Court of Criminal Appeals of Texas
Jan 31, 1940
138 Tex. Crim. 307 (Tex. Crim. App. 1940)

Summary

In Fellers v. State, 138 Tex.Cr.R. 307, 136 S.W.2d 217, Judge Graves set forth the four well known propositions necessary to sustain a conviction for embezzlement and concluded with this rule: 'It is also fundamental that in cases of embezzlement or theft title must be at the time the offense is committed in the injured person.

Summary of this case from Villarreal v. State

Opinion

No. 20,778.

Delivered January 31, 1940.

1. — Embezzlement — Evidence — Agent.

In order to sustain a prosecution for embezzlement against an agent of a private person, it must be established, beyond a reasonable doubt, that the defendant was the agent of the person, as alleged, and by the terms of his employment was charged with the duty of receiving the money of his principal, that he did so receive the money belonging to his principal, that he received it in the course of his employment, and that he embezzled, misapplied or converted it to his own use.

2. — Same.

In order to sustain prosecution of a tenant for embezzlement of money which tenant received from the government, part of which landlord claimed, it was necessary to establish beyond a reasonable doubt that the relation of principal and agent existed.

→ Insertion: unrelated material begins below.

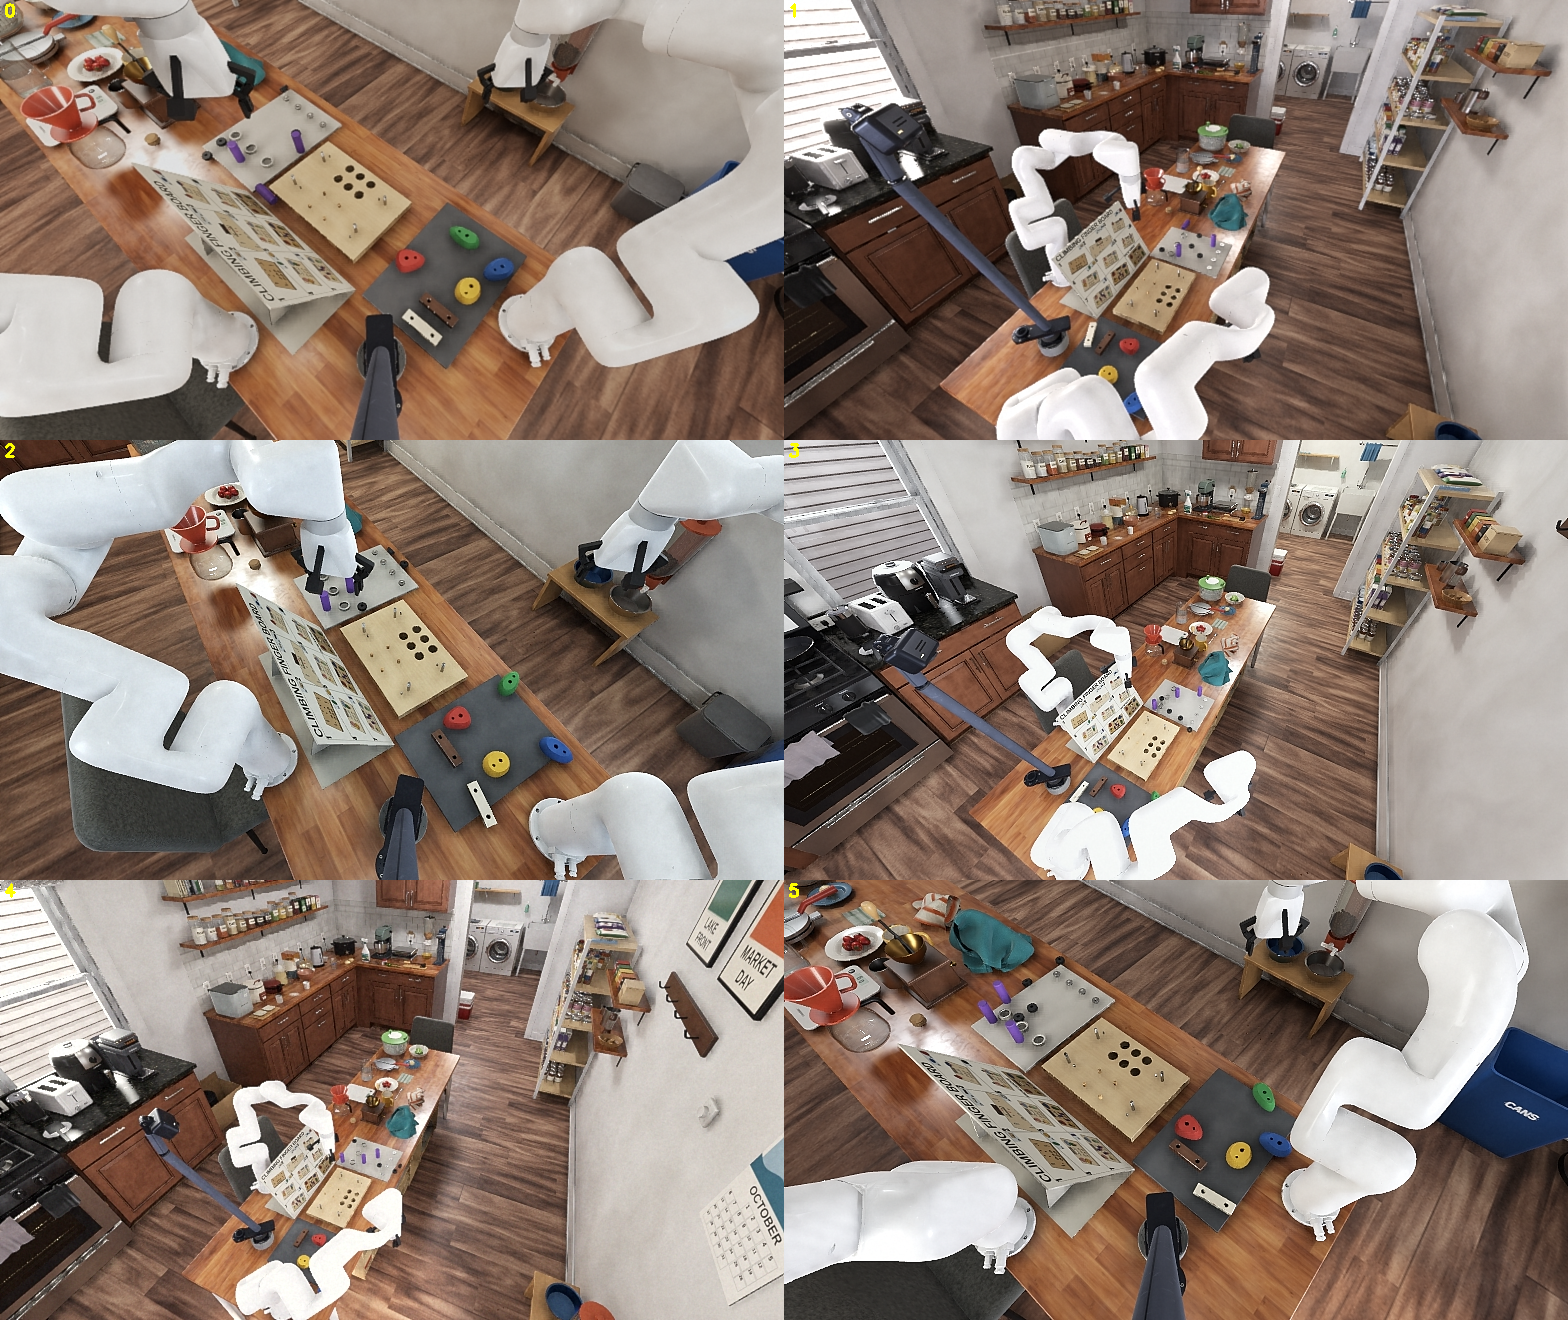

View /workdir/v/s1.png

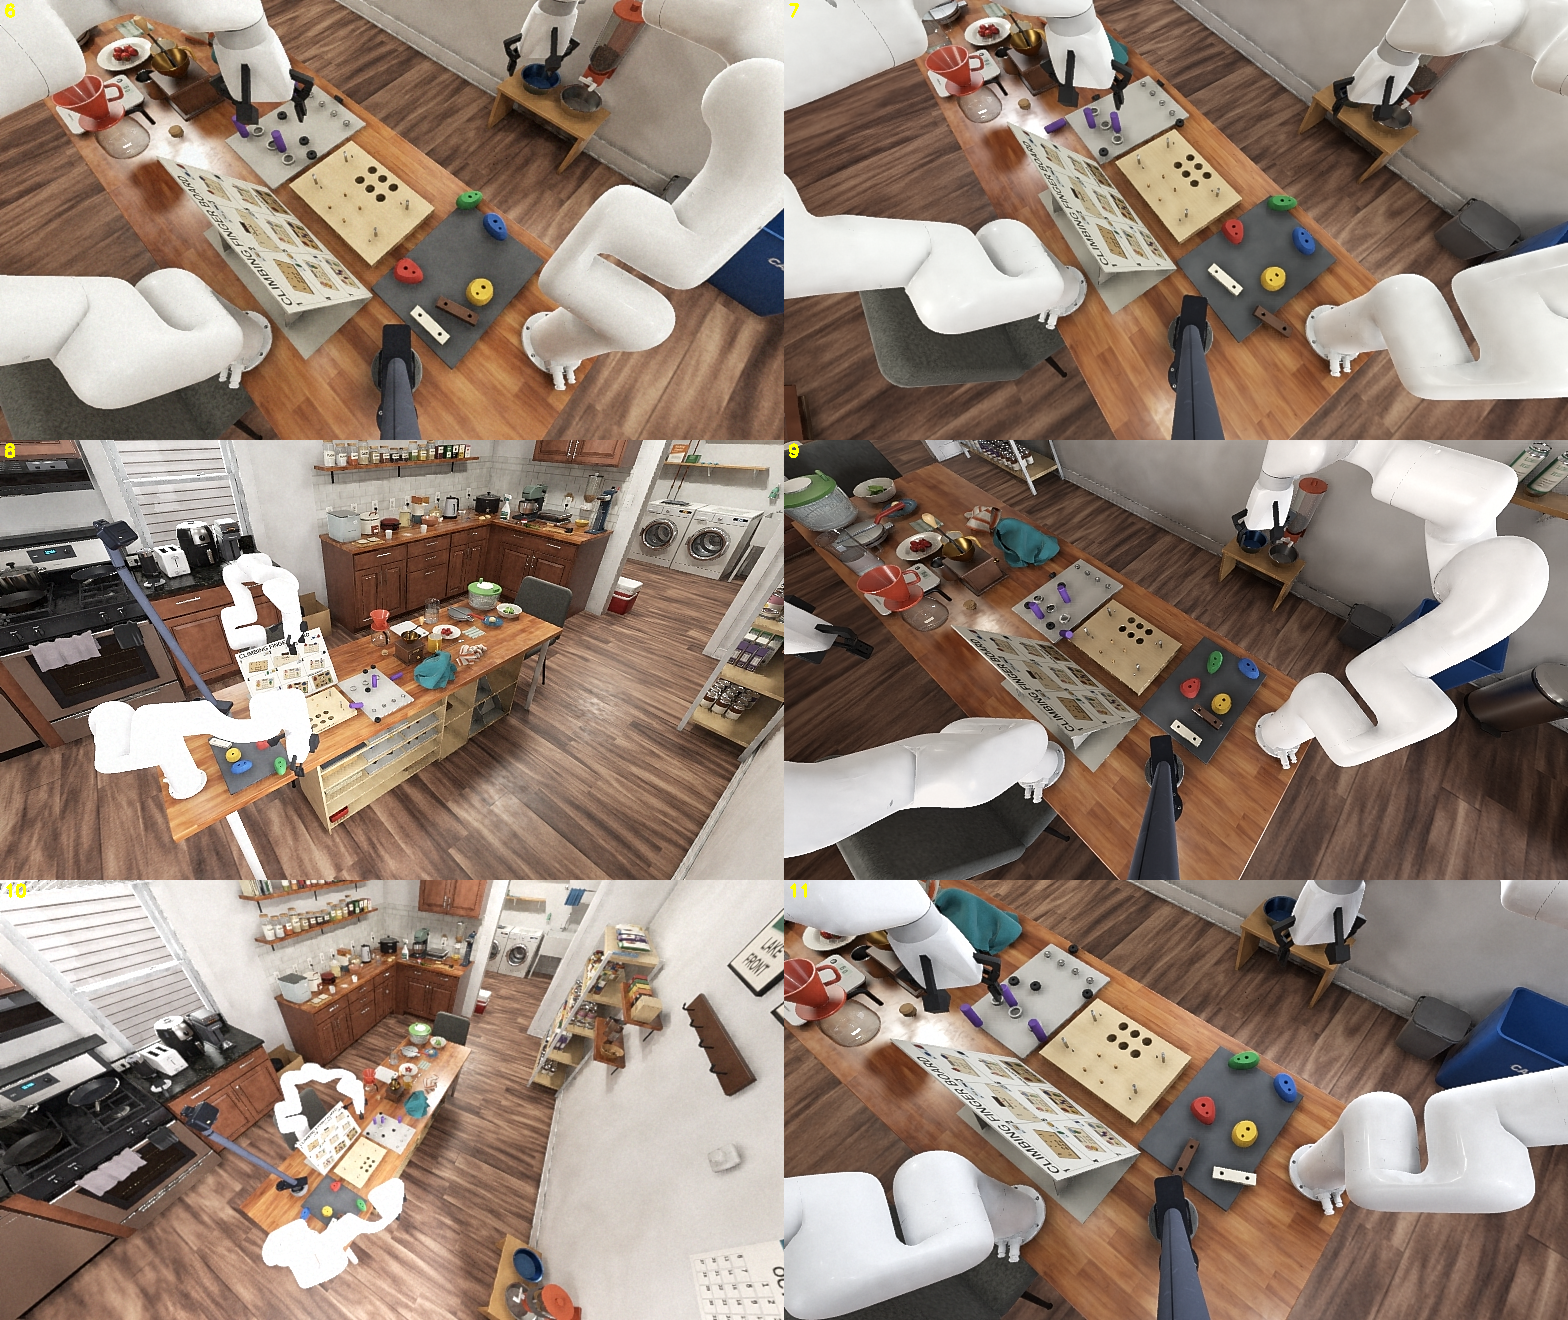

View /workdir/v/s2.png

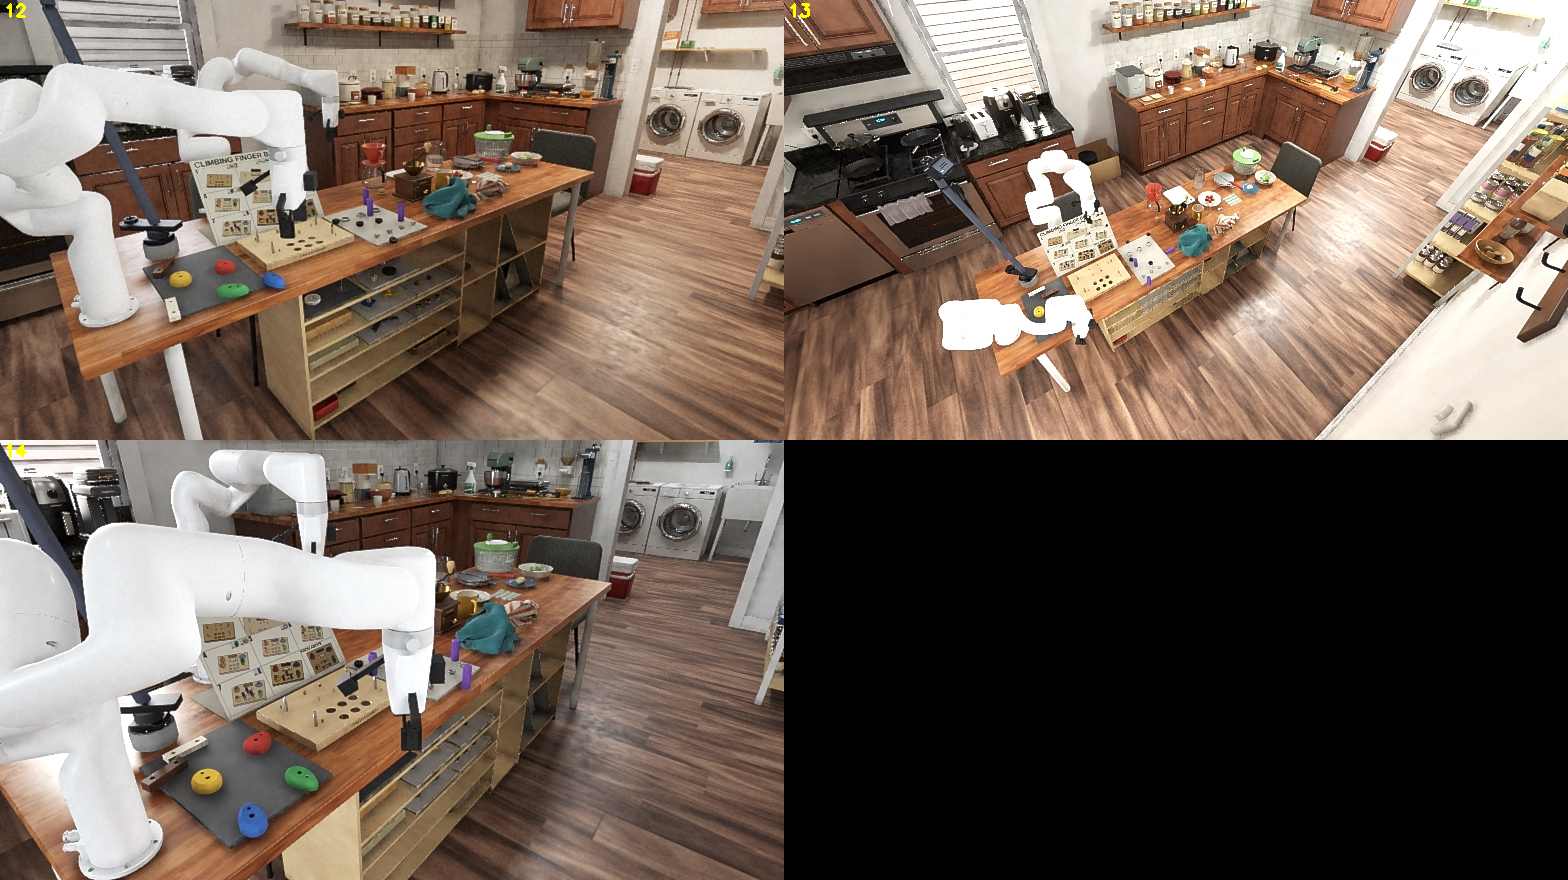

3. — Embezzlement — Ownership of Property.

In cases of embezzlement, title must be at the time the offense is committed in the injured person.

4. — Embezzlement — Ownership of Property — Agent.

Where the contract between landlord and tenant provided that any money obtained from the government should be shared equally, and later tenant received a check from the government for $70, while landlord received a check for only the sum of $30, and tenant refused to pay landlord the $20 claimed by him, tenant was not guilty of embezzlement, since title to the $20 was not in landlord and the necessary element of principal and agent was not present.

Appeal from County Court of Gonzales County. Hon. Willis W. Ellison, Judge.

Appeal from conviction for embezzlement; penalty, confinement in county jail for fifteen days and a fine of $25.00.

Reversed and remanded.

The opinion states the case.

Duncan Davis, of Gonzales, for appellant.

Lloyd W. Davidson, State's Attorney, of Austin, for the State.


The offense is embezzlement of $20.24. The punishment assessed is confinement in the county jail for fifteen days and a fine of $25.00.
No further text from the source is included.